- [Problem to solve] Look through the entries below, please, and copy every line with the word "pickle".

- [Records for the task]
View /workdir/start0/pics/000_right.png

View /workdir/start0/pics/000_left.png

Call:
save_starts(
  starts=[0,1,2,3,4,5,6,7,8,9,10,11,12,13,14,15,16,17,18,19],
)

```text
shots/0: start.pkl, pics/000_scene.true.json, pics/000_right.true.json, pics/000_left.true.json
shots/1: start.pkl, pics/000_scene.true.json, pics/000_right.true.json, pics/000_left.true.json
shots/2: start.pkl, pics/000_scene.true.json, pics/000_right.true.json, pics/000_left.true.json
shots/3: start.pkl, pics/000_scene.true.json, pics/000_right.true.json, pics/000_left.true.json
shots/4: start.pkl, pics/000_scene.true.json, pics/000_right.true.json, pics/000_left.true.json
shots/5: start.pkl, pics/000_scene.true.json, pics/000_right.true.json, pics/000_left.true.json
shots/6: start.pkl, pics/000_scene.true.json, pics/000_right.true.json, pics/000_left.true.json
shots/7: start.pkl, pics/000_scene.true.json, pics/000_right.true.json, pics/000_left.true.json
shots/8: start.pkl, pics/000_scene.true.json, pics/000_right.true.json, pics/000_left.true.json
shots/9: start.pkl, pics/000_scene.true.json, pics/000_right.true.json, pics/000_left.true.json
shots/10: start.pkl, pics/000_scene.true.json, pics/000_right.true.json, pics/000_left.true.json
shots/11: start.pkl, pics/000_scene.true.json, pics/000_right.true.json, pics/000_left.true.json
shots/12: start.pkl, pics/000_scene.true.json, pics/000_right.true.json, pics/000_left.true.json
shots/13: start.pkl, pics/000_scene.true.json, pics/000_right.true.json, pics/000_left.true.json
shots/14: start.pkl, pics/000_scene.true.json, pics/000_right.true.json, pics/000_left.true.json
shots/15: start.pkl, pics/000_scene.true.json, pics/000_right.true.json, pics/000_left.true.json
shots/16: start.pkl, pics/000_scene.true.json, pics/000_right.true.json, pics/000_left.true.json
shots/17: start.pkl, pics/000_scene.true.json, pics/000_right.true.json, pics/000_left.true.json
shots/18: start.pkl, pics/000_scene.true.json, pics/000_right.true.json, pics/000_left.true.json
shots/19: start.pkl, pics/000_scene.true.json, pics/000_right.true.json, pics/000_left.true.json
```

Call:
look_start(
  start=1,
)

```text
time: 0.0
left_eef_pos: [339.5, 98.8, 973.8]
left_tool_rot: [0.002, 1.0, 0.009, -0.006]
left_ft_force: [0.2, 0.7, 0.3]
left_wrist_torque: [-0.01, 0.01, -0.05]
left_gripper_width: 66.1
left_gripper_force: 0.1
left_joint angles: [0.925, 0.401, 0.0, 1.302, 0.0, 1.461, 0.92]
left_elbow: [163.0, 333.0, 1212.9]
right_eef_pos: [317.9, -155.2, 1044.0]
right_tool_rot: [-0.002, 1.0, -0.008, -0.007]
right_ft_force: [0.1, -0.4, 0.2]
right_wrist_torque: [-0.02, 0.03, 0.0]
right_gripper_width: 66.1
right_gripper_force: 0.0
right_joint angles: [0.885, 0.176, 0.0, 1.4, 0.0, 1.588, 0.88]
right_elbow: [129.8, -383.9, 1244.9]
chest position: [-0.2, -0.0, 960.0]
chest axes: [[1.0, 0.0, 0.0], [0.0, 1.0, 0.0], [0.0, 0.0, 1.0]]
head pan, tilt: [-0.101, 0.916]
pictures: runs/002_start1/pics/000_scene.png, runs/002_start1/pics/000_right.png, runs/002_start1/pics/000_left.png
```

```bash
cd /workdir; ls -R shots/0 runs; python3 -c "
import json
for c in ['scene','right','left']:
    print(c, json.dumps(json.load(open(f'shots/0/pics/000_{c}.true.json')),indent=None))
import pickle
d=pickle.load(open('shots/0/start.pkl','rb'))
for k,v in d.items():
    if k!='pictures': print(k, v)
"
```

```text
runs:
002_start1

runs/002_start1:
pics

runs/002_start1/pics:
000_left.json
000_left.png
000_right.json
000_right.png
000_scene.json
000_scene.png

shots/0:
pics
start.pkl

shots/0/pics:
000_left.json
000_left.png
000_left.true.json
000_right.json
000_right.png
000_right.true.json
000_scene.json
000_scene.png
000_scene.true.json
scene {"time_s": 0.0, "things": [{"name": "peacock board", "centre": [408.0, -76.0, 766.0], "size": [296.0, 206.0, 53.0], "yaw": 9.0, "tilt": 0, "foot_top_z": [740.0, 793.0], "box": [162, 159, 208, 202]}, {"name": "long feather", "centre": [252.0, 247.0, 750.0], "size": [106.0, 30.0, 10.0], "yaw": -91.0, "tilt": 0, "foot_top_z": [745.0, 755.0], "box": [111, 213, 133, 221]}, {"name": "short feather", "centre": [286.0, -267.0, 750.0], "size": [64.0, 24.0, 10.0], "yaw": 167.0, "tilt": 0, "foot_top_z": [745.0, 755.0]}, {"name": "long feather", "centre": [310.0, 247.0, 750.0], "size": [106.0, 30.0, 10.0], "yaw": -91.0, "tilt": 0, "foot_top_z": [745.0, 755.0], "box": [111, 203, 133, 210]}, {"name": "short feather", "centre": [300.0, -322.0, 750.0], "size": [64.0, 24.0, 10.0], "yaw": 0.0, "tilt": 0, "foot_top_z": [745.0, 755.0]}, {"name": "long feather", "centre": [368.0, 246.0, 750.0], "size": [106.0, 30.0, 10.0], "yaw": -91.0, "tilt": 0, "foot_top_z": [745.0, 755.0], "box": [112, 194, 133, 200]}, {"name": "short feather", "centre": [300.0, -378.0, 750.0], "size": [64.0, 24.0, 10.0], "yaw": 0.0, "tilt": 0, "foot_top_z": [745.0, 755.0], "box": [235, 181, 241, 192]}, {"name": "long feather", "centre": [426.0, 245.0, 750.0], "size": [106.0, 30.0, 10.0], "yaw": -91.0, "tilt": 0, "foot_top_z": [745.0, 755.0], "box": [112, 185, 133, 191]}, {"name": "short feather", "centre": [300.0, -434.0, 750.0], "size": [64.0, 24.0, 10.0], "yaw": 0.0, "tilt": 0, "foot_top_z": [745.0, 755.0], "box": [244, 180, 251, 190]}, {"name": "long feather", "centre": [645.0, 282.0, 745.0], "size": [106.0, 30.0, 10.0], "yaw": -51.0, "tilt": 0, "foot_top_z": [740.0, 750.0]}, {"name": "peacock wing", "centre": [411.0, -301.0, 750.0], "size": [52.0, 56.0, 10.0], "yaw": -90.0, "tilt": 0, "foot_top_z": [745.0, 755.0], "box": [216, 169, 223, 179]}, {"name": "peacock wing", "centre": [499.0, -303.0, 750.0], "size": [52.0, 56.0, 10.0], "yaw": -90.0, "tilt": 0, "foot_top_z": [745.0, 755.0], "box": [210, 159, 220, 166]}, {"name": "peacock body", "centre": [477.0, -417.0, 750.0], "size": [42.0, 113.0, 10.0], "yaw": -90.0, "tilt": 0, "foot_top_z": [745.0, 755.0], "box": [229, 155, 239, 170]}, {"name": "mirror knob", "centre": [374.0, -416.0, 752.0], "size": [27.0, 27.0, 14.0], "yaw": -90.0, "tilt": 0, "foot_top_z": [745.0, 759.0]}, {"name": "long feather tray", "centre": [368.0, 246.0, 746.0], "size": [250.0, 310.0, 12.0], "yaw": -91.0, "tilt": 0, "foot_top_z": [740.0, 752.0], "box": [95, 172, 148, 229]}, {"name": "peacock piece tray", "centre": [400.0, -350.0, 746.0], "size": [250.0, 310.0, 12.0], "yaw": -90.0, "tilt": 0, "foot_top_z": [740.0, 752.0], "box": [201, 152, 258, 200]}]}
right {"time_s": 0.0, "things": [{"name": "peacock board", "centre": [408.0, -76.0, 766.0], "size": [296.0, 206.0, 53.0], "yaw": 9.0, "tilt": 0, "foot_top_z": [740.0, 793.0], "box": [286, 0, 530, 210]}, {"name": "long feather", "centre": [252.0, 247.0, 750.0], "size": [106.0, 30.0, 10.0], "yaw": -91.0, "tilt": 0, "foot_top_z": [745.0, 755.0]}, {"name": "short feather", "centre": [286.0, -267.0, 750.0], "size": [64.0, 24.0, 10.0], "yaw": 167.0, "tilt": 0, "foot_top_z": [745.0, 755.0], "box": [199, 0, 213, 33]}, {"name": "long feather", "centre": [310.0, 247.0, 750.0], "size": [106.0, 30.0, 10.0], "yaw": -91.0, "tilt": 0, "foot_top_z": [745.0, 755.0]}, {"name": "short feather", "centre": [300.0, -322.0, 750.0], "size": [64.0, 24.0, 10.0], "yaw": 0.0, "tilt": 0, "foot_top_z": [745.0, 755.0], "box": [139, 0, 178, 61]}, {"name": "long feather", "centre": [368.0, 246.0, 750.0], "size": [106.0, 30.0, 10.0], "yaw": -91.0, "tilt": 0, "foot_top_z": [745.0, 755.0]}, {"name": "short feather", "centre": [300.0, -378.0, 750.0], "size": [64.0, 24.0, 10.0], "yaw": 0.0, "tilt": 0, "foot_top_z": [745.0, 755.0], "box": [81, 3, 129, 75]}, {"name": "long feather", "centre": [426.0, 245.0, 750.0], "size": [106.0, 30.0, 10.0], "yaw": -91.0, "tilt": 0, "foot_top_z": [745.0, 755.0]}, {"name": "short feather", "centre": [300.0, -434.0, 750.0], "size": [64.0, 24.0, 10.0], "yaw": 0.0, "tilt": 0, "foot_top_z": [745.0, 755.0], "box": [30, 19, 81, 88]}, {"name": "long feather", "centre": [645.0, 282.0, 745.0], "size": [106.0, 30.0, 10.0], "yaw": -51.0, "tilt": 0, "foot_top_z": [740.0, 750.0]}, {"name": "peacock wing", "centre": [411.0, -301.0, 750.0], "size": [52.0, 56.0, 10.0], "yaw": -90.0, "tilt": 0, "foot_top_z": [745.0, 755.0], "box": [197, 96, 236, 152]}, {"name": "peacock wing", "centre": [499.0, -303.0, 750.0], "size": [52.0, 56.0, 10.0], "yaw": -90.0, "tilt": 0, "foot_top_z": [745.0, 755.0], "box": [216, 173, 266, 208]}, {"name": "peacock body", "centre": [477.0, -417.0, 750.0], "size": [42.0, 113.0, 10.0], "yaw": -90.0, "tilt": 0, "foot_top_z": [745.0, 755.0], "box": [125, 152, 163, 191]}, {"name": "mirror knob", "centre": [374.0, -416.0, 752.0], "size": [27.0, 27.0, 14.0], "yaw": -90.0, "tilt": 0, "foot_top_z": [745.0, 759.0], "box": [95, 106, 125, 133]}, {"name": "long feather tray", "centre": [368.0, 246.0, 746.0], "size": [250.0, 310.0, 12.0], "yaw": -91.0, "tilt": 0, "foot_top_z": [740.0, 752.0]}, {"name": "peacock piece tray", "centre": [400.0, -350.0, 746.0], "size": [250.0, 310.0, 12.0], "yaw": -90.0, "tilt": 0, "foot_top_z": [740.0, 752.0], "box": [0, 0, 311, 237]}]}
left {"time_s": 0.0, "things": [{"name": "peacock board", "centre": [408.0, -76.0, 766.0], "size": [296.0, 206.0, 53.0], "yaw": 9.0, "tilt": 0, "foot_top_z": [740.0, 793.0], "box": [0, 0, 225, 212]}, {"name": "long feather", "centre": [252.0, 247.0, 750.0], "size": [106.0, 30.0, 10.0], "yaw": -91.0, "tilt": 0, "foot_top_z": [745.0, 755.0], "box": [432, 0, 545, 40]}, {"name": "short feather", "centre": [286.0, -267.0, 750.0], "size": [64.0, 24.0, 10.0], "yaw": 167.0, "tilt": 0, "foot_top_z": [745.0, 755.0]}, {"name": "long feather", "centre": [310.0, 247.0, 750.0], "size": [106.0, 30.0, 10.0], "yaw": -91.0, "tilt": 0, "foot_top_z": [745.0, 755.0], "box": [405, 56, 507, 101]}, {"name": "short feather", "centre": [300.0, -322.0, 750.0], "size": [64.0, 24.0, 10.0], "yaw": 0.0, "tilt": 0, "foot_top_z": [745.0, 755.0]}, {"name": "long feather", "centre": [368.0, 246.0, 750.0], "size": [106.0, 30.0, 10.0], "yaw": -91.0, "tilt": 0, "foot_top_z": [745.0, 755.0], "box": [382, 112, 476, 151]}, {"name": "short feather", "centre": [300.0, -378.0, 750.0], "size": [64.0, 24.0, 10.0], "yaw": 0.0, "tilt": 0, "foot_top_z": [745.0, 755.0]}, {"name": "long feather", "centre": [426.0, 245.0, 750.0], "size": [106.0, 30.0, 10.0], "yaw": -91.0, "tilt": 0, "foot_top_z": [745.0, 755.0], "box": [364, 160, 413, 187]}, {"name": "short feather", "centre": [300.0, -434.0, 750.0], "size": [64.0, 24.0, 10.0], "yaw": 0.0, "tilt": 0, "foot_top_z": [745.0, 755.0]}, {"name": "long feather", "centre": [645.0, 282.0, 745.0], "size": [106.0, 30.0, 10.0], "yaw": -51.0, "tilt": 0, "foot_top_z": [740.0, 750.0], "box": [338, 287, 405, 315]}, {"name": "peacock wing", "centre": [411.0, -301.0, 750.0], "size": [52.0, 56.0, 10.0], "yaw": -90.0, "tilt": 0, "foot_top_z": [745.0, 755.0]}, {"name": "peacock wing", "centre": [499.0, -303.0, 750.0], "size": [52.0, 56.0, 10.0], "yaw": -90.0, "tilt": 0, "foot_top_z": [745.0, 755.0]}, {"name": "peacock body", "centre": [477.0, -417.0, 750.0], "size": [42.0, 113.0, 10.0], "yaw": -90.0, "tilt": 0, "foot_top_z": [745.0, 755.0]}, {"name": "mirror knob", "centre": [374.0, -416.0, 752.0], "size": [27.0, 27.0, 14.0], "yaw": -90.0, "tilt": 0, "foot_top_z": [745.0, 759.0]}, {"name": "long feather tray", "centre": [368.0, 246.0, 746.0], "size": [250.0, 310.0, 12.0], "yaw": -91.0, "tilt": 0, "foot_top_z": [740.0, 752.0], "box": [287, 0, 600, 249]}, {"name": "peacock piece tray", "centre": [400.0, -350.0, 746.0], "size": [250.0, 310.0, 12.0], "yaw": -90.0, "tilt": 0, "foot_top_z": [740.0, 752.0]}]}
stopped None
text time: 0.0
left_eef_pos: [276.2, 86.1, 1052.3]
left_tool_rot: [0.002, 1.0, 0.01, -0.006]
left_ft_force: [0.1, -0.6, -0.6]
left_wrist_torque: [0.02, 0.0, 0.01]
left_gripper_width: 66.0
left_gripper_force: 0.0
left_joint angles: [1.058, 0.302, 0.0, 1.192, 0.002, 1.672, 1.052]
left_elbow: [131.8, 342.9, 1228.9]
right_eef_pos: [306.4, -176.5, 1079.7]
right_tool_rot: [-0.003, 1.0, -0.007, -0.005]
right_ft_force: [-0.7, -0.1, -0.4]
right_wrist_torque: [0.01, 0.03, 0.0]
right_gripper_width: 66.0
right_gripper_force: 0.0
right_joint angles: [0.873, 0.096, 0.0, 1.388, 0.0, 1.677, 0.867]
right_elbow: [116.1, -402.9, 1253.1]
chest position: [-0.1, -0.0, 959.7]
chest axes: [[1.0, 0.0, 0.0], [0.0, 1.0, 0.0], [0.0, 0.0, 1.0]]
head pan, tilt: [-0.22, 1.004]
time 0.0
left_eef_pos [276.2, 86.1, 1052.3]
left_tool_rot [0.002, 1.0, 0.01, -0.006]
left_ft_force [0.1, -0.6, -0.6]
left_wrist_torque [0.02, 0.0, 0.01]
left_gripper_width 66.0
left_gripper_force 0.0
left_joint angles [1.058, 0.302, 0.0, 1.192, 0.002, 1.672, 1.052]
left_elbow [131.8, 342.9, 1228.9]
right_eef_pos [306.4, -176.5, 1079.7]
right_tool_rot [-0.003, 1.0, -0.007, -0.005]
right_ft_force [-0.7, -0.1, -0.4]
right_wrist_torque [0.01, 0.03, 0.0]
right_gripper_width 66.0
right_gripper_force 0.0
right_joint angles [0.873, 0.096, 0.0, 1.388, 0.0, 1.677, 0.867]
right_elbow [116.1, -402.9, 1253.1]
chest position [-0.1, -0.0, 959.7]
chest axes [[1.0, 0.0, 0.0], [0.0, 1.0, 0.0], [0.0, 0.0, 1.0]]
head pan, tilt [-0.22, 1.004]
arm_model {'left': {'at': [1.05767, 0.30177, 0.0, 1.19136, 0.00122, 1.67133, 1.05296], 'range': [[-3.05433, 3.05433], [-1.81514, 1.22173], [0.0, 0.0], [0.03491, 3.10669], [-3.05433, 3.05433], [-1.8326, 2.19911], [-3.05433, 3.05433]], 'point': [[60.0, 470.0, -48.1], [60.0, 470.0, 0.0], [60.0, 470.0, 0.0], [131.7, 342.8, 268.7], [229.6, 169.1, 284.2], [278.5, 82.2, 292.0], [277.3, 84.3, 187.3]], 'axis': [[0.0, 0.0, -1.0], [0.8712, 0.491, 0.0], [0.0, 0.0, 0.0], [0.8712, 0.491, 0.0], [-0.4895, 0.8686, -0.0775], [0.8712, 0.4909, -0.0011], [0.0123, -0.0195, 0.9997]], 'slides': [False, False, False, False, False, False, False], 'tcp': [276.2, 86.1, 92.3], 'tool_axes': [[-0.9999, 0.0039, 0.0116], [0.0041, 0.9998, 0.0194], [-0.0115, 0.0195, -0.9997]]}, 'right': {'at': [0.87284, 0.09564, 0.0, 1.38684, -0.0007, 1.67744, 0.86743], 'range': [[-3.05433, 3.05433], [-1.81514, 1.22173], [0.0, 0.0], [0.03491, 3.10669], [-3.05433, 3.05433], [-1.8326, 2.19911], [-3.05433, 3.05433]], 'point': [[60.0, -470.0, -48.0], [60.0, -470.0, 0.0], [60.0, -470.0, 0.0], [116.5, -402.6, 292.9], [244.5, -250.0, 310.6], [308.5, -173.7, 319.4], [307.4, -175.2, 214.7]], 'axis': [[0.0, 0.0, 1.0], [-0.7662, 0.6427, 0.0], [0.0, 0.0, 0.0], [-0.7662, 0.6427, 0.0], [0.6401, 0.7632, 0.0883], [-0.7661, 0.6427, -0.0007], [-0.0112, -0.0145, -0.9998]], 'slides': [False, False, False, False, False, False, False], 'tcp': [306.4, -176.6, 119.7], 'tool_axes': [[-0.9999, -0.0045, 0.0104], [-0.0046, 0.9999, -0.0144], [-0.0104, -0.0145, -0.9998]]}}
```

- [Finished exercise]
import pickle
d=pickle.load(open('shots/0/start.pkl','rb'))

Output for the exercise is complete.